SFB Extra Seminar
"Electron hydrodynamics in Weyl semimetals: the role of Chern–Simons terms"
|Datum:||27.11.2019, 16:00 - 18:00 Uhr|
|Ort:||Hubland Süd, Geb. P1 (Physik), SE 1|
|Veranstalter:||SFB 1170 ToCoTronics|
|Vortragende*r:||Pavell Sukhachov - Nordita, Stockholm, Sweden|
Dirac and Weyl semimetals, whose low-energy quasiparticle excitations are described by the corresponding relativistic-like equations,
is an active and vibrant area of research in condensed matter physics. Unusual properties of these materials can be described by
various methods ranging from Green’s functions to semiclassical approaches such as the chiral kinetic theory and hydrodynamics.

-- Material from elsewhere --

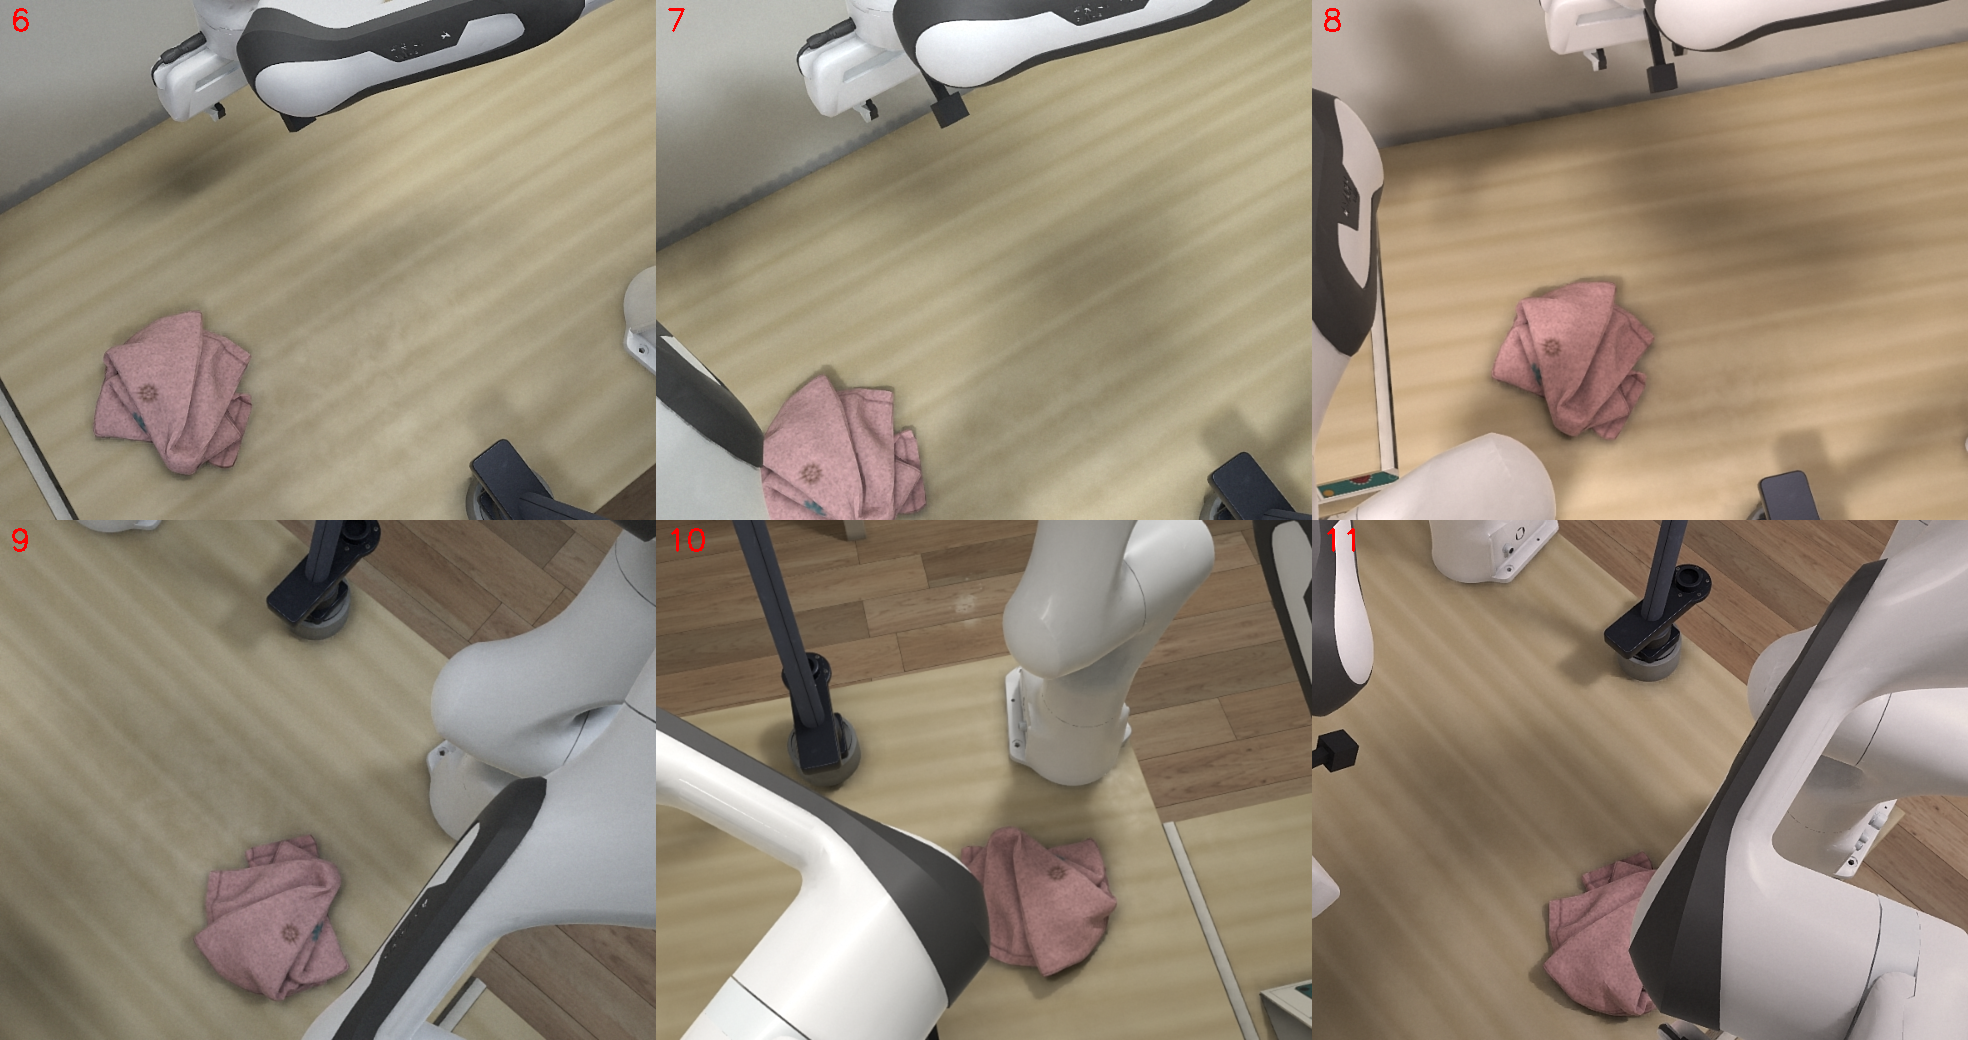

The possibility of the hydrodynamic regime for electrons in solids is particularly interesting and allows for several unexpected
effects related to the flow of electron fluid. Motivated by recent experiments, the consistent hydrodynamics for Weyl quasiparticles
is formulated. This framework includes the topological Chern–Simons terms and explicit breaking of the Galilean invariance by the
ion lattice. While the Chern–Simons terms do not enter the Navier–Stokes equation directly, they affect electron motion via
Maxwell’s equations. It is shown that topological terms quantified by the momentum-space separation between the Weyl nodes lead
to a few interesting effects. For example, the hydrodynamic anomalous Hall effect is predicted for a slab of Weyl semimetal. In the
case of a nonlocal geometry, electron fluid flow become spatially distorted. Further, the hydrodynamic description of the Fermi arc
surface states is proposed and a few collective modes in the hydrodynamic regime are discussed.